Abstract 416: Inhibition of Metabolism of Endogenous AEA and 2-AG Reduces Ang II Induced Uterine Artery Contraction at Early Pregnancy in a Transgenic Model of Preeclampsia

Abstract

Recent evidence of interactions between the renin-angiotensin and the endocannabinoid systems suggests a regulatory role for endogenous cannabinoids (ECs) in modulating Ang II vascular responses. Endogenous levels of the ECs, AEA and 2-AG, are controlled by the hydrolytic enzymes FAAH and MAGL, respectively. We investigated the role of AEA and 2-AG as modulators of Ang II contraction in uterine arteries (UA) in a transgenic pregnant rat, in which the female expressing human angiotensinogen (AGT) is mated to the male with human renin (REN), producing a preeclamptic pregnancy. Uterine arteries were isolated from pregnant transgenic h AGTx h REN rats at 7 days of gestational age (n=4). Arterial segments were mounted in a wire myograph for determinations of isometric tension (DMT USA, 620M). Concentration response curves to Ang II (10 -11 -10 -8 M) were performed in control conditions and after preincubation with enzyme inhibitors: URB597 (FAAH) or JZL184 (MAGL) at 10 -6 M. Data were fitted to a dose response curve, maximal responses (Ang II MAX ) were expressed as percent of maximal response to 75 mM KCl (% K MAX ) and sensitivity as pD 2 (pD 2 = -Log [EC 50 ]).

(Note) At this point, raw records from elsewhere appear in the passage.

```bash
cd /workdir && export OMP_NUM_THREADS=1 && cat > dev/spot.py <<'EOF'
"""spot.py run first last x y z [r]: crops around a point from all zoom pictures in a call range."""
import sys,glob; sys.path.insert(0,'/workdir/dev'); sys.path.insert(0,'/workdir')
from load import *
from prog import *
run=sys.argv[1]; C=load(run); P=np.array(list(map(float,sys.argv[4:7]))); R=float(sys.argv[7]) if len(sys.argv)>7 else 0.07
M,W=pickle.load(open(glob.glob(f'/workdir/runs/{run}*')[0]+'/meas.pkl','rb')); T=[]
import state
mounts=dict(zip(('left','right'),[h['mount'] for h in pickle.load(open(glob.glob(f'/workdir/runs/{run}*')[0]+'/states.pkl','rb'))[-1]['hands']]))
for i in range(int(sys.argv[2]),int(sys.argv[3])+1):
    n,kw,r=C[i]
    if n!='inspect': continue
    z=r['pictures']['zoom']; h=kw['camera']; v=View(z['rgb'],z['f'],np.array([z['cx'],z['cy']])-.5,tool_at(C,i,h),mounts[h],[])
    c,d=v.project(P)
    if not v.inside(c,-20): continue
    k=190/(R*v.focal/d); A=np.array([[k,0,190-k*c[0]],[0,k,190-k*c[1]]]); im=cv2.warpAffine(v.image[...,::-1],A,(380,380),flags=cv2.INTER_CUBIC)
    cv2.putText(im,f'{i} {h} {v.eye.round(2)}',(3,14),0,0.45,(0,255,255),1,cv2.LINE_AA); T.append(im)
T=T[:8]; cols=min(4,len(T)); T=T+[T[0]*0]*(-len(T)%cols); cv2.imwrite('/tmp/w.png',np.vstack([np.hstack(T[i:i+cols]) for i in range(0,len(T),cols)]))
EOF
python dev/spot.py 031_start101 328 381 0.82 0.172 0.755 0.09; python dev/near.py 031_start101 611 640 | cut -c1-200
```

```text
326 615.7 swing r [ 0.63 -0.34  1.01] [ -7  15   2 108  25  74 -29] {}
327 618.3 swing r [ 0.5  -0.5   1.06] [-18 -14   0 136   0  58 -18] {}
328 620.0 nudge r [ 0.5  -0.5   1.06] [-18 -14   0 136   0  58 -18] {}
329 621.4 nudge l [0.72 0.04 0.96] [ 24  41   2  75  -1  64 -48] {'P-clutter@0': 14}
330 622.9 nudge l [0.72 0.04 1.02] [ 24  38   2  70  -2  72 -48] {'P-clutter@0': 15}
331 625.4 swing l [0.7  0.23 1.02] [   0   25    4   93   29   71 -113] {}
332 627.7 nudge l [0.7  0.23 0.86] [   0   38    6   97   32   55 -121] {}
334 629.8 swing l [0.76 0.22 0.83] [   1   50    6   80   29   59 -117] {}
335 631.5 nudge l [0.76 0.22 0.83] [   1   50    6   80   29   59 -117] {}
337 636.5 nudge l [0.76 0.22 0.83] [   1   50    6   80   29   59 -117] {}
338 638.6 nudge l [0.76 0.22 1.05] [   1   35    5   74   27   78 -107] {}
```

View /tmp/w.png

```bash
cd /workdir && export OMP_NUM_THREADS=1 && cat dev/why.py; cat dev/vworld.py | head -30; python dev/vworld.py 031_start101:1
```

Inhibition of FAAH attenuated both maximal response and sensitivity (Ang II MAX 76±9 vs 105±3, p<0.05; pD 2 8.7±0.09 vs 9.1±0.04, p<0.05) and inhibition of MAGL lowered Ang II sensitivity (Ang II MAX 83±15; pD 2 8.8±0.01, p<0.05), Figure. Thus, by inhibiting the enzymes involved in breakdown of ECs, we demonstrate a functional EC system in the UA that counteracts Ang II contraction. Whether the buffering capacity of the EC system is altered in this model of preeclampsia relative to normal pregnancy is under investigation.